Second, and most importantly, we had Pauline Oliveros. Pauline, a native Houstonian, agreed to act as the Artistic Advisor for NMA '86. Her role was to assemble the New Music America 1986 advisory and selection committees from a pool of artist and musician friends from around the country. Pauline was the guiding force of New Music America 1986 in all ways - intellectually, aesthetically, philosophically. Along with people like John Cage, Steve Reich, Morton Subotnik and others, Pauline was a giant of experimental music. Pauline knew everyone and everyone knew – and loved – Pauline.

New Music America 1986 documents [click on images]

September 1, 2018

Our plan was to engage the entire city by staging events and concerts all over, and to partner with other arts organizations to co-present events with them. Museums, theater companies, orchestras, alternative spaces – we solicited almost every arts organization in Houston, and in the end, almost every one of them joined what we called our Steering Committee. The co-presenter idea eased the burden of the organizational complexities of the festival, but not much. After the works were chosen for the festival, they still had to be matched with the organization. That proved to be an enormous task and it was mine.

Having never done anything close to this in magnitude, I leaned heavily on Jerry's knowledge and experience. From the spring of 1985 until the festival itself in the spring of 1986, my life was a mad scramble. Art Gottschalk, a professor of music at Rice University, joined our team as the technical advisor. He would oversee all technical aspects of the performances for the festival. Later, Julie Cody was added as my assistant to help me with the nearly overwhelming administration chores.
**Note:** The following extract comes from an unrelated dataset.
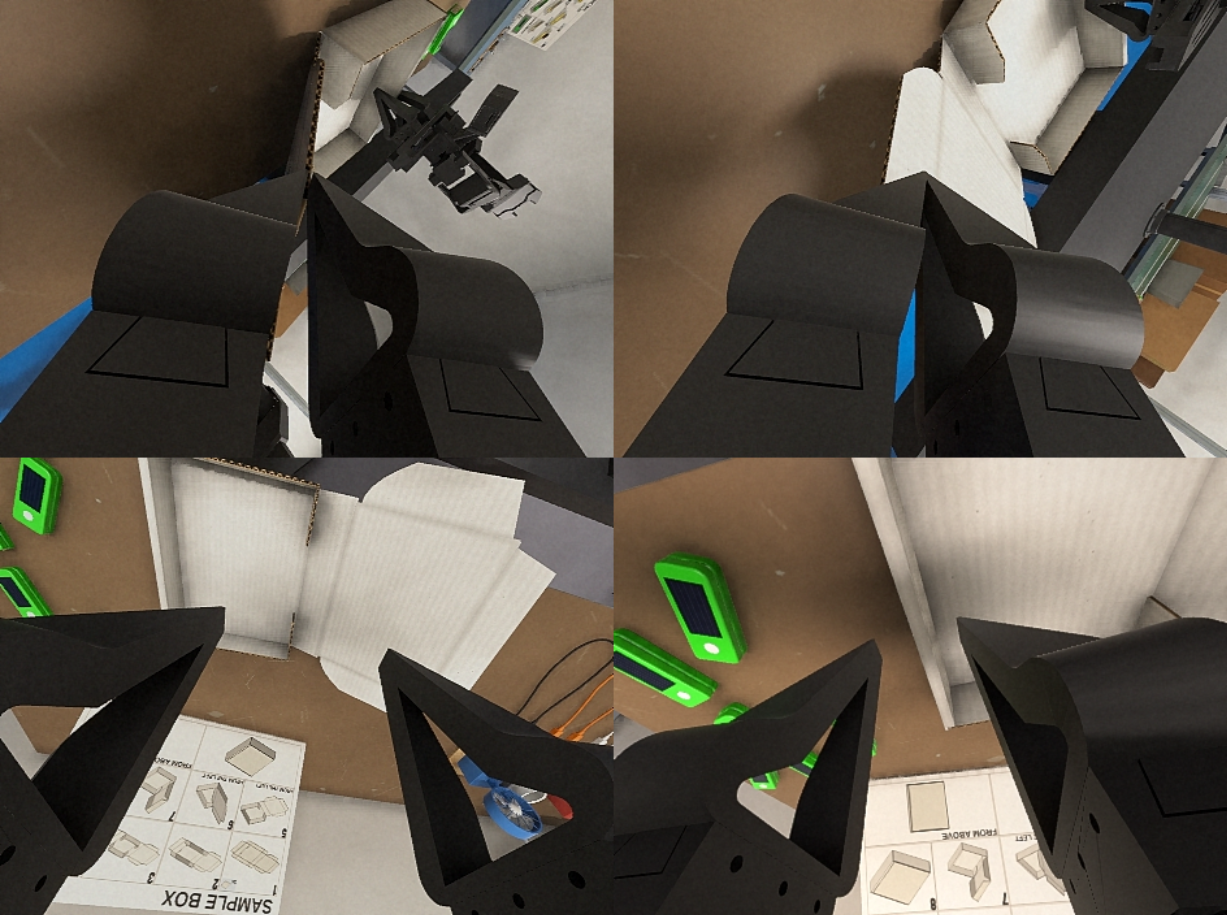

Organizing New Music America was a crash course in all aspects of arts administration. It was a trial by fire if there ever was one. Grant writing, a peculiar literary style, sticks out among the many lessons I learned. I would write a first draft, based on the language of past festival grant proposals, which were almost always lengthy, florid soliloquies. Then Jerry would gleefully cut them down to size. "We don't need that. Cut that." Somehow or other, I figured it out.
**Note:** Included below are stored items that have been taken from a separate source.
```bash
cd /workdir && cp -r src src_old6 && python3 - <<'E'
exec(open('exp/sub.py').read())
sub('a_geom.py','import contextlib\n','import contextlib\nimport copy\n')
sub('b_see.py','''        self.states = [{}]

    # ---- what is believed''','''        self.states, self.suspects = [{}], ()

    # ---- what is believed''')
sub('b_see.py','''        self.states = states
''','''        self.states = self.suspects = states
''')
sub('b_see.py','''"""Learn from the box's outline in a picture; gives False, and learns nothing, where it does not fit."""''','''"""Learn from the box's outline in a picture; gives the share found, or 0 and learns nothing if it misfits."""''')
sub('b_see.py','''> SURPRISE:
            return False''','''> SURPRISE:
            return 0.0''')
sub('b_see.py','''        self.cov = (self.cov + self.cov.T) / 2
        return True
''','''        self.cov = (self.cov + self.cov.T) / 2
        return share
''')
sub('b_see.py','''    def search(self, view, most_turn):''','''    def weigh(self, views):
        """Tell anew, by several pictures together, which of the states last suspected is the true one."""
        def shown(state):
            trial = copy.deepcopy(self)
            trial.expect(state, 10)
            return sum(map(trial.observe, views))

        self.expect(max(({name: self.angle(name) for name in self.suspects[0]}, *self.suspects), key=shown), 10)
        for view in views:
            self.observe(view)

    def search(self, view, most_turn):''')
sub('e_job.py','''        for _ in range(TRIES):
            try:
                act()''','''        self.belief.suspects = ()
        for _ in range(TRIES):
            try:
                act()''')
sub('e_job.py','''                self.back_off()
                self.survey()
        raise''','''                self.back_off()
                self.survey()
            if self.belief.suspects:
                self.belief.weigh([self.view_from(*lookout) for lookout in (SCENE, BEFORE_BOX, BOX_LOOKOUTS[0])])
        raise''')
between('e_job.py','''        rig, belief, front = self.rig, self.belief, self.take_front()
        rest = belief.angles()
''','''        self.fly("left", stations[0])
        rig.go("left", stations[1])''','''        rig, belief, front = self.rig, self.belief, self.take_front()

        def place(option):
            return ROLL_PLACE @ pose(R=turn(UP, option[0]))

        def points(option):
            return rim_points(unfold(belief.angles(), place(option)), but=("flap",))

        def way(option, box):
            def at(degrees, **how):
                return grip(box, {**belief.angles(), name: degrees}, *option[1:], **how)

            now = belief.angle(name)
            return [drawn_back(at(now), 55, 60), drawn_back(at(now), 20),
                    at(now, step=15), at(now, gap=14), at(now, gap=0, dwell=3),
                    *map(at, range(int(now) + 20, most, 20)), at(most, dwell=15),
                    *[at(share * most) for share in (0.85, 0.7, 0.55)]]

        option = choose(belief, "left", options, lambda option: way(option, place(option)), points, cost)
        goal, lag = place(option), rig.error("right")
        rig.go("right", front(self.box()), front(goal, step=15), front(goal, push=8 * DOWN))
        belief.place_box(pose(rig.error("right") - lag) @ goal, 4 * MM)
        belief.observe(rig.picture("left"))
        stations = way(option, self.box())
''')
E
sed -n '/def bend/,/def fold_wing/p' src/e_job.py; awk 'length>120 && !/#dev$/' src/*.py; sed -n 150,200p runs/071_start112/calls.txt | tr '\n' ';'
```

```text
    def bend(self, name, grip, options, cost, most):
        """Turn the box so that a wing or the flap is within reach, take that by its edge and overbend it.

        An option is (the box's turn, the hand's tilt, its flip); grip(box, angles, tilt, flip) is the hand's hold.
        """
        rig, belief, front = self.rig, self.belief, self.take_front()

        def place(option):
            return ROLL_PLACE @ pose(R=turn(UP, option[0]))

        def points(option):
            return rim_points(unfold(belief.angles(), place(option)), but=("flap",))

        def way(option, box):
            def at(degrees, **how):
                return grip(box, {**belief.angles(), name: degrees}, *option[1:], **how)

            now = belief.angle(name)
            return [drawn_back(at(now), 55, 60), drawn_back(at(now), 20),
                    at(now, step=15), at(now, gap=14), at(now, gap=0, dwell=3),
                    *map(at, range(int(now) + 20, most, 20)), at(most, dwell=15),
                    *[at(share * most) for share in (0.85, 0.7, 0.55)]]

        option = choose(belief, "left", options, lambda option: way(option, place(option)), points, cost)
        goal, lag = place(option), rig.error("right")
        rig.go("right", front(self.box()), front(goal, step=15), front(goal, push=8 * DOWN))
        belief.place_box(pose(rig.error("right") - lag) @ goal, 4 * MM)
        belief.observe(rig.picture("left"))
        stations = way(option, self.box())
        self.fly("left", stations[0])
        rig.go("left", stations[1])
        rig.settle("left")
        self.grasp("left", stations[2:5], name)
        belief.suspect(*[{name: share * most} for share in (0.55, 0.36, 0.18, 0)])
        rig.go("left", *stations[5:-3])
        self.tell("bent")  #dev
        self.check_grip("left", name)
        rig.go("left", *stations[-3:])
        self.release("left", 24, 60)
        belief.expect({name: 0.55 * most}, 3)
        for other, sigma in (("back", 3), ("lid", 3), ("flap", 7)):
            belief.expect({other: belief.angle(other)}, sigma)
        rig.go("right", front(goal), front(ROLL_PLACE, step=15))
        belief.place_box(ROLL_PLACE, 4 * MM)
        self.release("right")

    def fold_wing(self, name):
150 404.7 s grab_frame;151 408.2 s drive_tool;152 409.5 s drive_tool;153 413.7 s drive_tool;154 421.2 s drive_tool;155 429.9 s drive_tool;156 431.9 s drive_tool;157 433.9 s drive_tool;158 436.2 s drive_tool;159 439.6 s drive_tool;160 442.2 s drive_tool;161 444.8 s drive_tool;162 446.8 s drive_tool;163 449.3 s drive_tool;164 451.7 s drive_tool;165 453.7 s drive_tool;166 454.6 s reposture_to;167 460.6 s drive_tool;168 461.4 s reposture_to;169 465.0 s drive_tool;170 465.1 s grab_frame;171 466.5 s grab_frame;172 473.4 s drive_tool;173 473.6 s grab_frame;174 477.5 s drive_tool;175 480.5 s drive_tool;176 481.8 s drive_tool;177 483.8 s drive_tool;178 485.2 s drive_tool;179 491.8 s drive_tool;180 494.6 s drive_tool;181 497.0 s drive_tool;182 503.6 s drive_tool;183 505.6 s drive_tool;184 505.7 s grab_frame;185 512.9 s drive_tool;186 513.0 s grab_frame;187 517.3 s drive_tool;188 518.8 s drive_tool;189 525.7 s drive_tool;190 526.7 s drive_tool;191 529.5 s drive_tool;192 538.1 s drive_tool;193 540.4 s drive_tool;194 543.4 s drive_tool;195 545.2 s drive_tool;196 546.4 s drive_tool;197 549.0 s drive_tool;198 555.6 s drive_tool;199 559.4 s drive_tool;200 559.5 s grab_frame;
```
We intended to make New Music America 1986 the biggest of them all, and as an added consequence, it may well have been the best too. For lack of better evidence of that, it just felt good. 


We received 719 proposals for New Music America 1986. In the end, the 10-day festival comprised of more than 200 participants spread out over 50 events at almost as many venues and locations. In numerical terms alone, there was nothing like it before in Houston, and there hasn't been anything like it since.


New Music America 1986 catalog, click on image for downloadable PDF



The images and materials used in this essay may be found in the New Music America Archives in the Special Collections of the University of Houston MD Anderson Library

[click on image for larger view]


Pictured above: The New Music America Archives are delivered to Special Collections, University of Houston Library, September 21, 2018.

Left to right:

Rochella Cooper, Executive Director, The Houston Festival (1979-1986)

Michael Galbreth, Coordinator, New Music America 1986

Art Gottschalk, Technical Director, The Houston Festival and New Music America 1986

Jerry McCathern, General Manager, The Houston Festival (1983-1986), New Music America 1986

Isabelle Ganz, vocalist for "Ryoanji" by John Cage


Pauline Oliveros with a fan, opening day of New Music America 1986

April 5, 1986, Houston, Texas [photo by Robert Black]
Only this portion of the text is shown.